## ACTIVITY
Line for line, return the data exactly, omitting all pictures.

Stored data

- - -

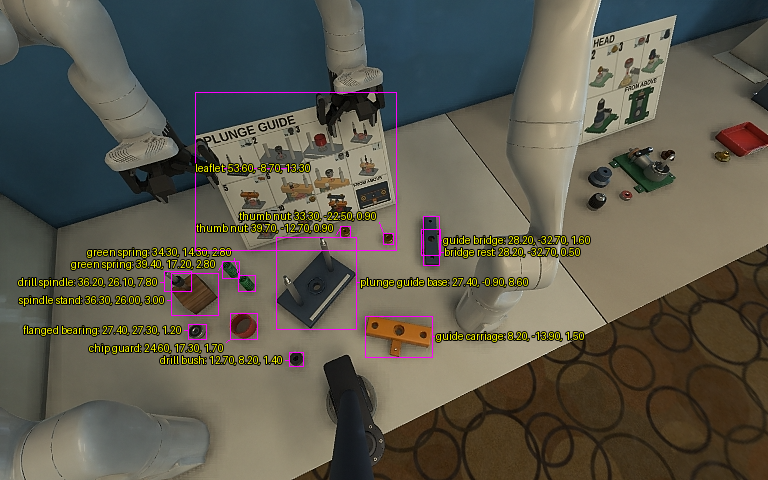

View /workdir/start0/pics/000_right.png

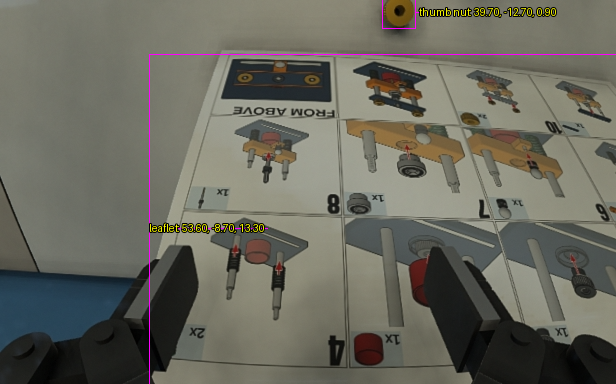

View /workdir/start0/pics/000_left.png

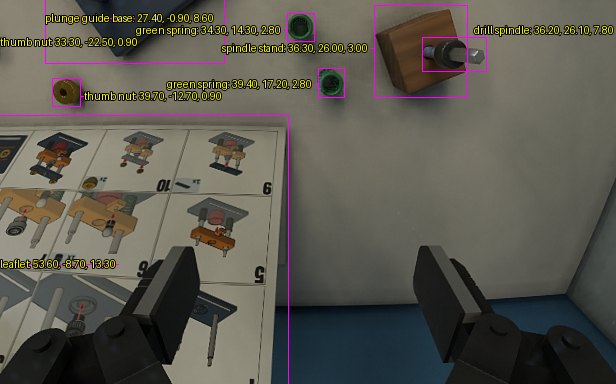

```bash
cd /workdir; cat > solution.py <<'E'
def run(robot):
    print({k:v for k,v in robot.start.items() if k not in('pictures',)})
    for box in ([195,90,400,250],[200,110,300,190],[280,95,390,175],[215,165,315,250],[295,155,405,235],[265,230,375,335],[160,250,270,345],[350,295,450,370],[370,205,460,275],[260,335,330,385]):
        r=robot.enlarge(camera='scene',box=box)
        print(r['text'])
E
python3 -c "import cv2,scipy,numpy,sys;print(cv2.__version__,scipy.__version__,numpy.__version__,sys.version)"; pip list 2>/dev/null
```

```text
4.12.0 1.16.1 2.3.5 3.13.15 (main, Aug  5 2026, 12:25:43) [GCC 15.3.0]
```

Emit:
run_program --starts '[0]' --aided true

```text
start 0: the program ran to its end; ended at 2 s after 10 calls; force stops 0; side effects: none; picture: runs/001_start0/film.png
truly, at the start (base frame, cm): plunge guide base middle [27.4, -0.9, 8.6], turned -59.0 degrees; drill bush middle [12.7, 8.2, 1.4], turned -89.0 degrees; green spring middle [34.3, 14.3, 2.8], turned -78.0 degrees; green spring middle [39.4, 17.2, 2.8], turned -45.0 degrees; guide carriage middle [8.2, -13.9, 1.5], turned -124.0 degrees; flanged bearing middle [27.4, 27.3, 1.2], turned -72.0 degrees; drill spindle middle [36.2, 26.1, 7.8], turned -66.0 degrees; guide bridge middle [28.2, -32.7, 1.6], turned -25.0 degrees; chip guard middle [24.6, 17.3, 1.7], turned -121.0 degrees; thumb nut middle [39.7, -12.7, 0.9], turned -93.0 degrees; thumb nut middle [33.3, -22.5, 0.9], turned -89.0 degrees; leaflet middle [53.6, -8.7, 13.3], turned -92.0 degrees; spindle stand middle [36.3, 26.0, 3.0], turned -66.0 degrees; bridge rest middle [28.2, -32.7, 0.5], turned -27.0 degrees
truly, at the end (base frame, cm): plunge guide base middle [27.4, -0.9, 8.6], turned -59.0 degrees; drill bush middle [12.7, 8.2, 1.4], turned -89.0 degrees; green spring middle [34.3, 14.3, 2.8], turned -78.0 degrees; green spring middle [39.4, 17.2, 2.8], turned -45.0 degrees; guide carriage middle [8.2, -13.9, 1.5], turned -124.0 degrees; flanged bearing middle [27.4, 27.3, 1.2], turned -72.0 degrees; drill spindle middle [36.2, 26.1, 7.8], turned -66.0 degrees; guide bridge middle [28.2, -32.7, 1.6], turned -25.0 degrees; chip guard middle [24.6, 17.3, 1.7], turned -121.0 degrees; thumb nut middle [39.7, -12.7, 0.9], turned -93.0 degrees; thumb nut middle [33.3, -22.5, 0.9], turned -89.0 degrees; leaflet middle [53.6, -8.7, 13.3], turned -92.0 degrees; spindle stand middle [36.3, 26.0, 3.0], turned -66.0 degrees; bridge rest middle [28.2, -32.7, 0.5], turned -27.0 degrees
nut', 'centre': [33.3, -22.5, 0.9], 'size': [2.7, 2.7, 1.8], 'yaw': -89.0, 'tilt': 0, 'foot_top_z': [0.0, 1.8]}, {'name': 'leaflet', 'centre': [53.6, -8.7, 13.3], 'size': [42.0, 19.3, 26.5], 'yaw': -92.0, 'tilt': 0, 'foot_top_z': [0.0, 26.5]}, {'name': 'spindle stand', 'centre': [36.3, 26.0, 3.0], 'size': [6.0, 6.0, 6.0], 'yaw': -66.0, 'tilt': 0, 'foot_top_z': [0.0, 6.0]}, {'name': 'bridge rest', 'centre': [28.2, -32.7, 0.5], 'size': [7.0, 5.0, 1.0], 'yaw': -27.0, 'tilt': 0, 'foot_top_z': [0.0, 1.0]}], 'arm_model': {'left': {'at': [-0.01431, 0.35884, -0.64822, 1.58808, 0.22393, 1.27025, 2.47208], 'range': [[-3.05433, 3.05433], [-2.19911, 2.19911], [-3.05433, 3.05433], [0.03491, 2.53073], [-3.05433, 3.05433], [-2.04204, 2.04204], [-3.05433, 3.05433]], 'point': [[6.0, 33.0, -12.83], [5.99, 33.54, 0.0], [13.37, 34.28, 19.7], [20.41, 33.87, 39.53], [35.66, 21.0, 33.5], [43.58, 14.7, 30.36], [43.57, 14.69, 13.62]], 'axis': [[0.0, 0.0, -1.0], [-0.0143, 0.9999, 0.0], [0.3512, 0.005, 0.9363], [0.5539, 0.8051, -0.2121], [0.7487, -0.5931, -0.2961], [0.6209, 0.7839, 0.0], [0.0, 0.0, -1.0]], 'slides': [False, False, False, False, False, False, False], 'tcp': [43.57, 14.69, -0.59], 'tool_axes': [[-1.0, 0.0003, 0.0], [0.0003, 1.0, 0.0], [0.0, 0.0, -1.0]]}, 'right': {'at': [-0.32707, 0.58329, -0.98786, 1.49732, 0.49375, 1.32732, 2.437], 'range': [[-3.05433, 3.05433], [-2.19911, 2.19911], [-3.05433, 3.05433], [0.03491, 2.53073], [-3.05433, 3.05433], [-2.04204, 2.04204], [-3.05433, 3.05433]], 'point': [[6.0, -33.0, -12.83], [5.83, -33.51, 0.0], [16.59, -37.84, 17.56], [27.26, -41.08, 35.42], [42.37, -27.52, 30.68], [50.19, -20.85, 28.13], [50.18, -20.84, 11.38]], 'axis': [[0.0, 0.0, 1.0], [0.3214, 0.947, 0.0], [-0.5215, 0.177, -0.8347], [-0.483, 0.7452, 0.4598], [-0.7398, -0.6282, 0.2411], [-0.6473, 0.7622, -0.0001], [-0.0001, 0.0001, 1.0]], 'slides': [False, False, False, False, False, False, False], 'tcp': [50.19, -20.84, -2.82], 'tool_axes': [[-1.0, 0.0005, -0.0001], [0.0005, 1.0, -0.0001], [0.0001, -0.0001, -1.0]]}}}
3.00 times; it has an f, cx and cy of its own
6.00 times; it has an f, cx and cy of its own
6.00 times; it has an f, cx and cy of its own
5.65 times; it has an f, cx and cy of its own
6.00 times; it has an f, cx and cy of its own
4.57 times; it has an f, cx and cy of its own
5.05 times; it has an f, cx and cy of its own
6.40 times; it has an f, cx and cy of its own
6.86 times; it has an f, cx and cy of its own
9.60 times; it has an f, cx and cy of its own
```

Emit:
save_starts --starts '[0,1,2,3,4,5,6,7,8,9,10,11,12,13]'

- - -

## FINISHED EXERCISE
View /workdir/start0/pics/000_right.png


View /workdir/start0/pics/000_left.png


```bash
cd /workdir; cat > solution.py <<'E'
def run(robot):
    print({k:v for k,v in robot.start.items() if k not in('pictures',)})
    for box in ([195,90,400,250],[200,110,300,190],[280,95,390,175],[215,165,315,250],[295,155,405,235],[265,230,375,335],[160,250,270,345],[350,295,450,370],[370,205,460,275],[260,335,330,385]):
        r=robot.enlarge(camera='scene',box=box)
        print(r['text'])
E
python3 -c "import cv2,scipy,numpy,sys;print(cv2.__version__,scipy.__version__,numpy.__version__,sys.version)"; pip list 2>/dev/null
```

```text
4.12.0 1.16.1 2.3.5 3.13.15 (main, Aug  5 2026, 12:25:43) [GCC 15.3.0]
```

Emit:
run_program --starts '[0]' --aided true

```text
start 0: the program ran to its end; ended at 2 s after 10 calls; force stops 0; side effects: none; picture: runs/001_start0/film.png
truly, at the start (base frame, cm): plunge guide base middle [27.4, -0.9, 8.6], turned -59.0 degrees; drill bush middle [12.7, 8.2, 1.4], turned -89.0 degrees; green spring middle [34.3, 14.3, 2.8], turned -78.0 degrees; green spring middle [39.4, 17.2, 2.8], turned -45.0 degrees; guide carriage middle [8.2, -13.9, 1.5], turned -124.0 degrees; flanged bearing middle [27.4, 27.3, 1.2], turned -72.0 degrees; drill spindle middle [36.2, 26.1, 7.8], turned -66.0 degrees; guide bridge middle [28.2, -32.7, 1.6], turned -25.0 degrees; chip guard middle [24.6, 17.3, 1.7], turned -121.0 degrees; thumb nut middle [39.7, -12.7, 0.9], turned -93.0 degrees; thumb nut middle [33.3, -22.5, 0.9], turned -89.0 degrees; leaflet middle [53.6, -8.7, 13.3], turned -92.0 degrees; spindle stand middle [36.3, 26.0, 3.0], turned -66.0 degrees; bridge rest middle [28.2, -32.7, 0.5], turned -27.0 degrees
truly, at the end (base frame, cm): plunge guide base middle [27.4, -0.9, 8.6], turned -59.0 degrees; drill bush middle [12.7, 8.2, 1.4], turned -89.0 degrees; green spring middle [34.3, 14.3, 2.8], turned -78.0 degrees; green spring middle [39.4, 17.2, 2.8], turned -45.0 degrees; guide carriage middle [8.2, -13.9, 1.5], turned -124.0 degrees; flanged bearing middle [27.4, 27.3, 1.2], turned -72.0 degrees; drill spindle middle [36.2, 26.1, 7.8], turned -66.0 degrees; guide bridge middle [28.2, -32.7, 1.6], turned -25.0 degrees; chip guard middle [24.6, 17.3, 1.7], turned -121.0 degrees; thumb nut middle [39.7, -12.7, 0.9], turned -93.0 degrees; thumb nut middle [33.3, -22.5, 0.9], turned -89.0 degrees; leaflet middle [53.6, -8.7, 13.3], turned -92.0 degrees; spindle stand middle [36.3, 26.0, 3.0], turned -66.0 degrees; bridge rest middle [28.2, -32.7, 0.5], turned -27.0 degrees
nut', 'centre': [33.3, -22.5, 0.9], 'size': [2.7, 2.7, 1.8], 'yaw': -89.0, 'tilt': 0, 'foot_top_z': [0.0, 1.8]}, {'name': 'leaflet', 'centre': [53.6, -8.7, 13.3], 'size': [42.0, 19.3, 26.5], 'yaw': -92.0, 'tilt': 0, 'foot_top_z': [0.0, 26.5]}, {'name': 'spindle stand', 'centre': [36.3, 26.0, 3.0], 'size': [6.0, 6.0, 6.0], 'yaw': -66.0, 'tilt': 0, 'foot_top_z': [0.0, 6.0]}, {'name': 'bridge rest', 'centre': [28.2, -32.7, 0.5], 'size': [7.0, 5.0, 1.0], 'yaw': -27.0, 'tilt': 0, 'foot_top_z': [0.0, 1.0]}], 'arm_model': {'left': {'at': [-0.01431, 0.35884, -0.64822, 1.58808, 0.22393, 1.27025, 2.47208], 'range': [[-3.05433, 3.05433], [-2.19911, 2.19911], [-3.05433, 3.05433], [0.03491, 2.53073], [-3.05433, 3.05433], [-2.04204, 2.04204], [-3.05433, 3.05433]], 'point': [[6.0, 33.0, -12.83], [5.99, 33.54, 0.0], [13.37, 34.28, 19.7], [20.41, 33.87, 39.53], [35.66, 21.0, 33.5], [43.58, 14.7, 30.36], [43.57, 14.69, 13.62]], 'axis': [[0.0, 0.0, -1.0], [-0.0143, 0.9999, 0.0], [0.3512, 0.005, 0.9363], [0.5539, 0.8051, -0.2121], [0.7487, -0.5931, -0.2961], [0.6209, 0.7839, 0.0], [0.0, 0.0, -1.0]], 'slides': [False, False, False, False, False, False, False], 'tcp': [43.57, 14.69, -0.59], 'tool_axes': [[-1.0, 0.0003, 0.0], [0.0003, 1.0, 0.0], [0.0, 0.0, -1.0]]}, 'right': {'at': [-0.32707, 0.58329, -0.98786, 1.49732, 0.49375, 1.32732, 2.437], 'range': [[-3.05433, 3.05433], [-2.19911, 2.19911], [-3.05433, 3.05433], [0.03491, 2.53073], [-3.05433, 3.05433], [-2.04204, 2.04204], [-3.05433, 3.05433]], 'point': [[6.0, -33.0, -12.83], [5.83, -33.51, 0.0], [16.59, -37.84, 17.56], [27.26, -41.08, 35.42], [42.37, -27.52, 30.68], [50.19, -20.85, 28.13], [50.18, -20.84, 11.38]], 'axis': [[0.0, 0.0, 1.0], [0.3214, 0.947, 0.0], [-0.5215, 0.177, -0.8347], [-0.483, 0.7452, 0.4598], [-0.7398, -0.6282, 0.2411], [-0.6473, 0.7622, -0.0001], [-0.0001, 0.0001, 1.0]], 'slides': [False, False, False, False, False, False, False], 'tcp': [50.19, -20.84, -2.82], 'tool_axes': [[-1.0, 0.0005, -0.0001], [0.0005, 1.0, -0.0001], [0.0001, -0.0001, -1.0]]}}}
3.00 times; it has an f, cx and cy of its own
6.00 times; it has an f, cx and cy of its own
6.00 times; it has an f, cx and cy of its own
5.65 times; it has an f, cx and cy of its own
6.00 times; it has an f, cx and cy of its own
4.57 times; it has an f, cx and cy of its own
5.05 times; it has an f, cx and cy of its own
6.40 times; it has an f, cx and cy of its own
6.86 times; it has an f, cx and cy of its own
9.60 times; it has an f, cx and cy of its own
```

Emit:
save_starts --starts '[0,1,2,3,4,5,6,7,8,9,10,11,12,13]'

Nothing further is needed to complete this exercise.